Есть что-то бестолковое в этом празднике. Люди отмечают виртуальную смену одного эфемерного года другим, точка отсчета взята с потолка: почему зимой? Осенью – праздник урожая, весной – просыпается, оживает природа, но зимой-то что? Природа спит, а люди чему-то радуются, водят хороводы вокруг языческой елки, под которой сидит рождественский Санта Клаус, слегка русифицированный: Дед Мороз, но униформа прежняя. А еще горят свечи: огнепоклонство.

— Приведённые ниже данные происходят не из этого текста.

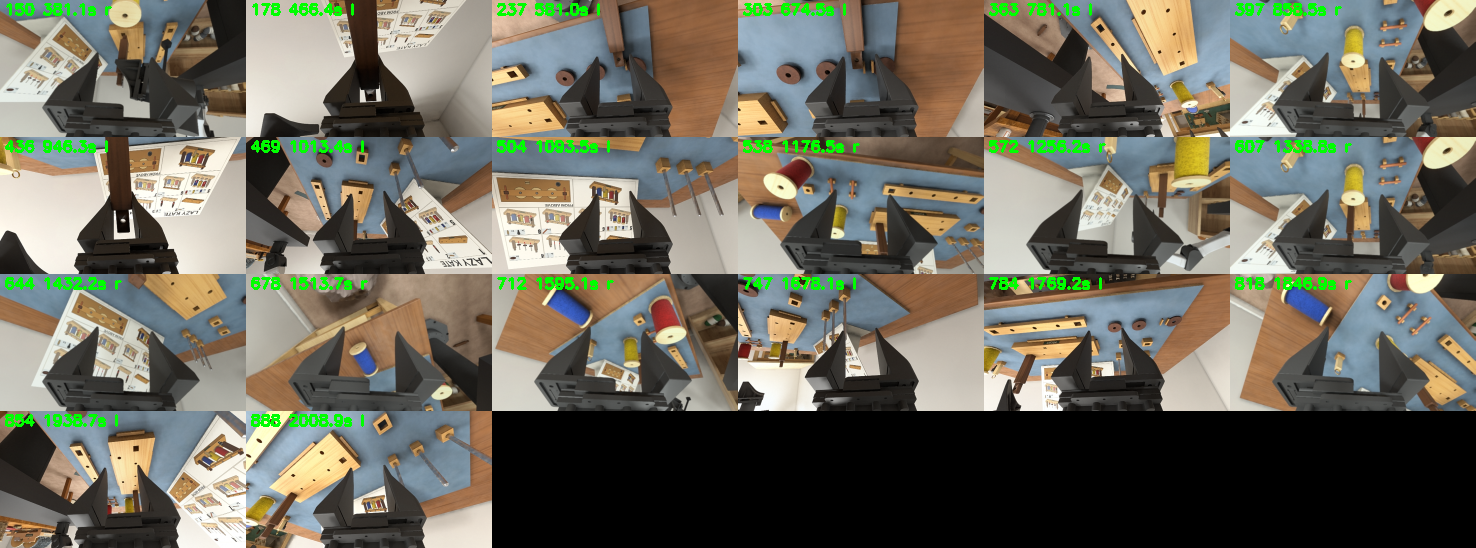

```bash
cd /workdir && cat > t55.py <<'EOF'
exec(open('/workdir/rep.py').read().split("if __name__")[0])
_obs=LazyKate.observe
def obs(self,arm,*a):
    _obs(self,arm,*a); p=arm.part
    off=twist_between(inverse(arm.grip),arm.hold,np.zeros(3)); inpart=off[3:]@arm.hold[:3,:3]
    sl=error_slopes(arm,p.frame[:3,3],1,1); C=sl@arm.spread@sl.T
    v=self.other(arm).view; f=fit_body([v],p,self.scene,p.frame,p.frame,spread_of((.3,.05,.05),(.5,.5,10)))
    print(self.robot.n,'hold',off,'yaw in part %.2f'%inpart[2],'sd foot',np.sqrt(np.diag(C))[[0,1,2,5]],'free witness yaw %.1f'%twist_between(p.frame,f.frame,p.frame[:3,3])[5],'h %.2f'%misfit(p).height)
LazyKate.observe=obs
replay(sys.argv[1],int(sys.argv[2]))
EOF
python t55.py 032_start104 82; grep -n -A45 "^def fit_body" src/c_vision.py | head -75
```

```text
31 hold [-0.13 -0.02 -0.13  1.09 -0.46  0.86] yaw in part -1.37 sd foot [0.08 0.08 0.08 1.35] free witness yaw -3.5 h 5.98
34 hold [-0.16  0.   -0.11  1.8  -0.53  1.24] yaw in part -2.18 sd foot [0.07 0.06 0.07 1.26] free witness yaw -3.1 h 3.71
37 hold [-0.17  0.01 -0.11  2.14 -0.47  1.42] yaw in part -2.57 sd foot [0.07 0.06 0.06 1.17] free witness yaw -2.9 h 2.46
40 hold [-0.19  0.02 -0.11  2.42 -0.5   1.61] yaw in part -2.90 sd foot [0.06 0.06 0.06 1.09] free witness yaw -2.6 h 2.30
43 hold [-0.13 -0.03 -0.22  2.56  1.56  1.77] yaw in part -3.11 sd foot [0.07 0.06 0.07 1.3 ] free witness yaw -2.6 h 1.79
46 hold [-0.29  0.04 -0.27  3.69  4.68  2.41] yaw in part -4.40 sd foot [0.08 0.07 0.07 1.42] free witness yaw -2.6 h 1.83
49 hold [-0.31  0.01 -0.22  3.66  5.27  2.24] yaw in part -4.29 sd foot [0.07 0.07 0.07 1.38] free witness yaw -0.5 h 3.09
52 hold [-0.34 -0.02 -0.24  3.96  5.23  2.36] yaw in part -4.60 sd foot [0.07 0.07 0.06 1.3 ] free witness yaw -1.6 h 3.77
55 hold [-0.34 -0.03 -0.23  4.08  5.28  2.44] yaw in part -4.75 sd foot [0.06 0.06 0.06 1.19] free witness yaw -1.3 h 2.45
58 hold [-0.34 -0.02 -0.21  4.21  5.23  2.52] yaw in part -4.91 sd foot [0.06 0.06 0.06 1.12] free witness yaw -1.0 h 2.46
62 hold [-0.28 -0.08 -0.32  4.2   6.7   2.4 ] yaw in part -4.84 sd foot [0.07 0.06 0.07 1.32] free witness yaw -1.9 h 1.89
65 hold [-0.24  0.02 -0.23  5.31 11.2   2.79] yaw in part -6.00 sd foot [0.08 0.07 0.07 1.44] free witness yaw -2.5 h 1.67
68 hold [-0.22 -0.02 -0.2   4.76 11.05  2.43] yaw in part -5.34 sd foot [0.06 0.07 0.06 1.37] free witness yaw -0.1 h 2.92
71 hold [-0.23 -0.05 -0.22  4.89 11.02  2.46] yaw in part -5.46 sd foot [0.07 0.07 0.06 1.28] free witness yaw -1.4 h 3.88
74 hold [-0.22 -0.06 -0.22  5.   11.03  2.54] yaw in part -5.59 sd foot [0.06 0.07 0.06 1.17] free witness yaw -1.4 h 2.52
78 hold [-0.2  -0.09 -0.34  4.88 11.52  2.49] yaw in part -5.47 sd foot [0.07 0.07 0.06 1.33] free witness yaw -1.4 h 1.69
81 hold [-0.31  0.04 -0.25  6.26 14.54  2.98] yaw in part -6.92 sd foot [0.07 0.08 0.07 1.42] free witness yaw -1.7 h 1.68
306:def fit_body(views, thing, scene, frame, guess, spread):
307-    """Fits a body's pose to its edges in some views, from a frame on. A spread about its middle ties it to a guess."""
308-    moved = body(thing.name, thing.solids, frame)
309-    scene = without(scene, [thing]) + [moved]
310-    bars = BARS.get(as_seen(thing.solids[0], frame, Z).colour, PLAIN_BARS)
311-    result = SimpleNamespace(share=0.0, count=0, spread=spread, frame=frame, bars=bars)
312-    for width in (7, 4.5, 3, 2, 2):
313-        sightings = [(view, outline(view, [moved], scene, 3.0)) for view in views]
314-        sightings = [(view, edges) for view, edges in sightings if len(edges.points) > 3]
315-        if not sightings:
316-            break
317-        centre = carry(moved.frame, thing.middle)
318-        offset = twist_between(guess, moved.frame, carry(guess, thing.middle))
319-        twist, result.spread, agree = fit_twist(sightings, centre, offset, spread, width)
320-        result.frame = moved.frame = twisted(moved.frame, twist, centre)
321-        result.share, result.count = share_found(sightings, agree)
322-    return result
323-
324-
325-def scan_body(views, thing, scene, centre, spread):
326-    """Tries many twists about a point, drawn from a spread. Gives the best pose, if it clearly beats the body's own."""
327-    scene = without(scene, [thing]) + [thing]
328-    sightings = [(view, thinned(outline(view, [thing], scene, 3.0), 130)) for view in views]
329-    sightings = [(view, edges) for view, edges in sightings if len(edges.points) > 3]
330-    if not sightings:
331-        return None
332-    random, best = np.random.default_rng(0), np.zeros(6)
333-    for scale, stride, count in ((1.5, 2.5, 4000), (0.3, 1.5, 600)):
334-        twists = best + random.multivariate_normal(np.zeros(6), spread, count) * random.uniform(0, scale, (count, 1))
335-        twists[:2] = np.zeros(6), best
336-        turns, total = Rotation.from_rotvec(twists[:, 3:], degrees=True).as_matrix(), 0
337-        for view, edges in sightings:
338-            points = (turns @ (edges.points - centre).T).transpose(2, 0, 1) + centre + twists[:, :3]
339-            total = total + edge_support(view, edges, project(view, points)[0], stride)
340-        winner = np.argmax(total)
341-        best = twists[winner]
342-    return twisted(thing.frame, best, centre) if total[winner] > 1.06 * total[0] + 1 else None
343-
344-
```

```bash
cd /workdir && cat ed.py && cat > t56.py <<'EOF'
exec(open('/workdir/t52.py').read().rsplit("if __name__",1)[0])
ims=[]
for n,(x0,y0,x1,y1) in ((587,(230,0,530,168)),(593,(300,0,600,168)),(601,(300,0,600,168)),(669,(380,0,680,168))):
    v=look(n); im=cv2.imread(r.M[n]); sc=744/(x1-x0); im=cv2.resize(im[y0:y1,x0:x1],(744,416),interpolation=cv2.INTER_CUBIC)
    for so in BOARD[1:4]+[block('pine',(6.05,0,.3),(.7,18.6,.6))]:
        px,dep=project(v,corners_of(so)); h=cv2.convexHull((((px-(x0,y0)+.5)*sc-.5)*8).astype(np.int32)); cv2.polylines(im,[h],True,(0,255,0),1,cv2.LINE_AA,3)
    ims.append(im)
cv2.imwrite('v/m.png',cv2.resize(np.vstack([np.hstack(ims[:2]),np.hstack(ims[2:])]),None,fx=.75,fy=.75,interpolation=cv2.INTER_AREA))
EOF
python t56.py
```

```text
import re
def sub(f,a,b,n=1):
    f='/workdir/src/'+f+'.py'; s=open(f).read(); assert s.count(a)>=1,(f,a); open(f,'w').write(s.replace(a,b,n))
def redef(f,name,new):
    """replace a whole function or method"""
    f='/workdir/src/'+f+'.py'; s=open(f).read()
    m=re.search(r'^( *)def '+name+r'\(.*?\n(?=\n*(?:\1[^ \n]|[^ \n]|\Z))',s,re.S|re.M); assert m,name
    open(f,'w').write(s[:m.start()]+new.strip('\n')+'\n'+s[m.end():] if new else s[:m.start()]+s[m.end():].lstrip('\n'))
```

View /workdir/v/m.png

И я в этом винегрете участвую, хоть и стараюсь отдельно, но все равно – кому-то звоню, поздравляю, чего-то желаю, расстраиваюсь, что никто не позвонил, не поздравил живьем: век интернета – электронные письма и виртуальные открытки, получил-прочитал-забыл, даже не надо выкидывать, не говоря уже о пыльной пачке на антресолях, перетянутой бечевкой крест-накрест. Не будет больше этих старых писем, из которых я когда-то узнал, что мой дедушка, которого я не застал, ушел от бабушки к своей ученице, но потом вернулся, а бабушка целый год ждала, и писала ему письма, но не отправляла, только запечатывала в конверты, подписывала и складывала в стопочку. И не будет больше “Из писем Какойто Какойтова к Такойто Такойтовой” в последнем томе полного собрания сочинений этого самого К. Какойтова. Эпистолярный жанр умер. Или почти умер.
Ах да, Новый год же! Мои гости: желтый воздушный шарик, фарфоровая слониха с позолоченными бивнями и двумя слонятами, ёжик, намертво приклеенный чьей-то жестокой рукой к конфетной коробке, глиняный дымковский Полкан в цветастом кафтане. Телевизор выключен. Там прыгали какие-то виртуальные объекты (субъектами их назвать нельзя даже с натяжкой), пытаясь петь, но безуспешно – нет голоса, им оставалось выразительно бормотать под механическую музыку; нам это надоело, посовещавшись, мы решили телевизор выключить.
Похож ли я был на кремлевские куранты, которые так привычно отмечали переход от 31 декабря к 1 января, но уже следующего года, все мое детство? Наверное, не очень, но какая разница, я ведь так старался, а мои гости даже и не знают, как должно быть на самом деле.
Итак, двенадцатый дзиньк в моем исполнении отзвучал, бокал торжественно выпит. Начался новый год:
- Ну, здравствуй!
А потом была игра в ассоциации, и просмотр смешных видеороликов. Вот сейчас вспоминаю и думаю: ''Какой же дурацкий у меня был Новый год''...
Забыла сказать. Проза у Вас, как всегда, шикарная. А Вам Грин, случайно, не нравится? Про Хэмингуэя где-то встречала у Вас, а как с Грином?